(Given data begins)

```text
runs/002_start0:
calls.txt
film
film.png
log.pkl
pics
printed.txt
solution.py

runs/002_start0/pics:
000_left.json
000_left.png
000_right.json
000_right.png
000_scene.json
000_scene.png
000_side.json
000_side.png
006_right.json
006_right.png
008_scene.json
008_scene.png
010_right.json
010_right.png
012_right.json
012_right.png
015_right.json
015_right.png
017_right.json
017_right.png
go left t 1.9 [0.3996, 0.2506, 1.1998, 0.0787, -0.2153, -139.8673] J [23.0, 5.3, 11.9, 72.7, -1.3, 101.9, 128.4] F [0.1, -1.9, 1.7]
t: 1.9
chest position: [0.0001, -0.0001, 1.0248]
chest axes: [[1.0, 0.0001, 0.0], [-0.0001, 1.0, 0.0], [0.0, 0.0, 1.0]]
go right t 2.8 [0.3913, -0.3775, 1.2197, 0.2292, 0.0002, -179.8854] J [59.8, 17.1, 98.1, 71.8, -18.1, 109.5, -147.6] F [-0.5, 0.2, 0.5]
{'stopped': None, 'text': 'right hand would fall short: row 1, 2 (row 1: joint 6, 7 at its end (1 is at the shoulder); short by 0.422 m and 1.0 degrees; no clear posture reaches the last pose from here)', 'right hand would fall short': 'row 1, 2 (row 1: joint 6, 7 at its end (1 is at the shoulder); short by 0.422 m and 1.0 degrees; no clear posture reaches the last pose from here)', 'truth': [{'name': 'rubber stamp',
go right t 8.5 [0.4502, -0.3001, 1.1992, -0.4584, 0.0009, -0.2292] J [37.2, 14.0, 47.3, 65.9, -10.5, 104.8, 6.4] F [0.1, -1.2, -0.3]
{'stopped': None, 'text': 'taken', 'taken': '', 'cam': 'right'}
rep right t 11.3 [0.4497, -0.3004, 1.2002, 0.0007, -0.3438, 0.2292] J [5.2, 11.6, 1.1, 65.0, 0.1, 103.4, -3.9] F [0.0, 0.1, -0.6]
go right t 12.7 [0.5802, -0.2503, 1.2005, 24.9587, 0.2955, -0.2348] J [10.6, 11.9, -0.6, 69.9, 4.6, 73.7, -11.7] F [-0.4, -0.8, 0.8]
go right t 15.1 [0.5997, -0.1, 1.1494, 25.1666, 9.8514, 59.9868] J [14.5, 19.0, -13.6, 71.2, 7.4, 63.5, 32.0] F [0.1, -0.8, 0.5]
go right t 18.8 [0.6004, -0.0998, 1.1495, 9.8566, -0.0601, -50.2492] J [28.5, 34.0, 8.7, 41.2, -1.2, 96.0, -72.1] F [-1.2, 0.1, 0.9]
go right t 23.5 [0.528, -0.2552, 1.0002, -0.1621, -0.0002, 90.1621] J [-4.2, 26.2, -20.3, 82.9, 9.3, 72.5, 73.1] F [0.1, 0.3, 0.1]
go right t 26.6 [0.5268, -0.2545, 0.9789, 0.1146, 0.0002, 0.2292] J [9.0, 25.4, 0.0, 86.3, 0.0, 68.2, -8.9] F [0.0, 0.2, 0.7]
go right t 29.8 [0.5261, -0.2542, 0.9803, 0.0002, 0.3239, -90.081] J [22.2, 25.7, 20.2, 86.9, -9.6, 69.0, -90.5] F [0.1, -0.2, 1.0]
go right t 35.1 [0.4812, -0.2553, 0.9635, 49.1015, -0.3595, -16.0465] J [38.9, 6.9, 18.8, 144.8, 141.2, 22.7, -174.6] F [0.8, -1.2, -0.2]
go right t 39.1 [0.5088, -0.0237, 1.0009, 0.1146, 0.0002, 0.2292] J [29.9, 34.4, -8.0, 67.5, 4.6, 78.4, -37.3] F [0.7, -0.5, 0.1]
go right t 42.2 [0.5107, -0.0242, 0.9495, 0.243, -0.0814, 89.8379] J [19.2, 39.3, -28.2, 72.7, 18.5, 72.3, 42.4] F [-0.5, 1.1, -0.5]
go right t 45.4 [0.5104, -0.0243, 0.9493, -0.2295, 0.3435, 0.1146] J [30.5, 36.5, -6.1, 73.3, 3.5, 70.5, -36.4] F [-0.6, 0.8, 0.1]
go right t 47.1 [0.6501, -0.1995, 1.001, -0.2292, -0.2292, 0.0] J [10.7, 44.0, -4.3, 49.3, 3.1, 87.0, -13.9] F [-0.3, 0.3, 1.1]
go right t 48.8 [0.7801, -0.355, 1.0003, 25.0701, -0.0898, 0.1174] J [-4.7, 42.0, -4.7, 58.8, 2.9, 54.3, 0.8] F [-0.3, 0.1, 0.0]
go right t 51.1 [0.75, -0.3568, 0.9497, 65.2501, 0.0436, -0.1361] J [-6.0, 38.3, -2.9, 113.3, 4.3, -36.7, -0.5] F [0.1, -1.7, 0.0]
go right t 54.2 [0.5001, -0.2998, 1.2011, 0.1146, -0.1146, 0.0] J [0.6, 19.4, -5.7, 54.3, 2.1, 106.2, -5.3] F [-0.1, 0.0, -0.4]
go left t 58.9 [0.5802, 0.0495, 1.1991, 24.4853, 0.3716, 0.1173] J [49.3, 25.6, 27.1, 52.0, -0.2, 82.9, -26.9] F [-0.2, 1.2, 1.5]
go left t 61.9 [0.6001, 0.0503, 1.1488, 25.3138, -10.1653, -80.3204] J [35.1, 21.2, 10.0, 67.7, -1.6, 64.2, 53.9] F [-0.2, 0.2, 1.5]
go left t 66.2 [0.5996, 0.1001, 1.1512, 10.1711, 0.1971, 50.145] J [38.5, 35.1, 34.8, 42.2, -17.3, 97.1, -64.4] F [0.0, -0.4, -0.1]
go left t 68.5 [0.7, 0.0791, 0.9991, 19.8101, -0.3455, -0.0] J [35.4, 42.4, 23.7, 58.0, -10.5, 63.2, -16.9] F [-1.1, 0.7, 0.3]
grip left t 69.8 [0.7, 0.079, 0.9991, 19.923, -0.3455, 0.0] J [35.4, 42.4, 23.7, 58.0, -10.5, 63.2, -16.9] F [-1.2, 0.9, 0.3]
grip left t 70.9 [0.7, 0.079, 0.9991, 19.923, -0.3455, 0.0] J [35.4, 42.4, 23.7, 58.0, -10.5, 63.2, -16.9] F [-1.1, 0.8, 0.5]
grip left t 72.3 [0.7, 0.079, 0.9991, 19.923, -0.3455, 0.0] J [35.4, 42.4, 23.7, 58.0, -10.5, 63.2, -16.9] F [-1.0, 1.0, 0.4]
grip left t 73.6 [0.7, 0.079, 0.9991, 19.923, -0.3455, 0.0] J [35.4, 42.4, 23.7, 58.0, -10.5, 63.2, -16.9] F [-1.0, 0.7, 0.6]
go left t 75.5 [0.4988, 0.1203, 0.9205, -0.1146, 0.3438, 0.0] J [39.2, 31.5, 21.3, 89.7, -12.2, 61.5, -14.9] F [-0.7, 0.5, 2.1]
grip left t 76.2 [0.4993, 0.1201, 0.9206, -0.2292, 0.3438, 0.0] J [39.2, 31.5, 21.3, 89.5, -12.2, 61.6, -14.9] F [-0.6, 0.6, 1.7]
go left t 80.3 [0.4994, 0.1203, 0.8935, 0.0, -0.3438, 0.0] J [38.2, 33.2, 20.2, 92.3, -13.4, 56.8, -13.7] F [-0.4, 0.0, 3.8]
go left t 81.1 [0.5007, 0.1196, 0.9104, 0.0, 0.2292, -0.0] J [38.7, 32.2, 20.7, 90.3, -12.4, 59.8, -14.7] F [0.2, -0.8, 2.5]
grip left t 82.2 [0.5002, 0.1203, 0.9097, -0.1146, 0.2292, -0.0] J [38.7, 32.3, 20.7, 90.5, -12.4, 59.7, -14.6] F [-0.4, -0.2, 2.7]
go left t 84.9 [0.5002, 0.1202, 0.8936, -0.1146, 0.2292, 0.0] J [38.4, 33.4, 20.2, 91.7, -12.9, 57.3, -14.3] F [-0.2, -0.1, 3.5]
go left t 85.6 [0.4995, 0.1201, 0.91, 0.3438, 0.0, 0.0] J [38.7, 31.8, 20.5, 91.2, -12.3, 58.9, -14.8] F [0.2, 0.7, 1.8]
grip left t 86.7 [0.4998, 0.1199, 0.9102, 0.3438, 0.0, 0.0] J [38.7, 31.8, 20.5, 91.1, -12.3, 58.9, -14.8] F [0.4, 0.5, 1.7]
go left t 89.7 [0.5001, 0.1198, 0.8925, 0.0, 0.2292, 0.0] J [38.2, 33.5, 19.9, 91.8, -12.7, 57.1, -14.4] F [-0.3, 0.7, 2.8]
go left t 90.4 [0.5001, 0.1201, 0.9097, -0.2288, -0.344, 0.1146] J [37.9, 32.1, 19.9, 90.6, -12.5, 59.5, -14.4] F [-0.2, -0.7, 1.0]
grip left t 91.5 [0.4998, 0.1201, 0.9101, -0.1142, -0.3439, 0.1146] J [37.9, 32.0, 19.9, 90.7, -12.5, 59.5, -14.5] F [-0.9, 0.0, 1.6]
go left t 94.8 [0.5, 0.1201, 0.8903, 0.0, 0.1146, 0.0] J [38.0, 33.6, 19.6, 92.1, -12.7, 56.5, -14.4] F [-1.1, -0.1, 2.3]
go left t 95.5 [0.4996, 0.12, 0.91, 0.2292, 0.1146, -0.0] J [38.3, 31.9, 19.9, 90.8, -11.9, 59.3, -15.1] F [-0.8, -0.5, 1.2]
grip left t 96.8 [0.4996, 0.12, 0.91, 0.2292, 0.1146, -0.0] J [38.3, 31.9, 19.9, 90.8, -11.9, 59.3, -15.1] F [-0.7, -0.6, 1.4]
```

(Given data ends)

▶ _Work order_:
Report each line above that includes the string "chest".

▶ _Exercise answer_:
chest position: [0.0001, -0.0001, 1.0248]
chest axes: [[1.0, 0.0001, 0.0], [-0.0001, 1.0, 0.0], [0.0, 0.0, 1.0]]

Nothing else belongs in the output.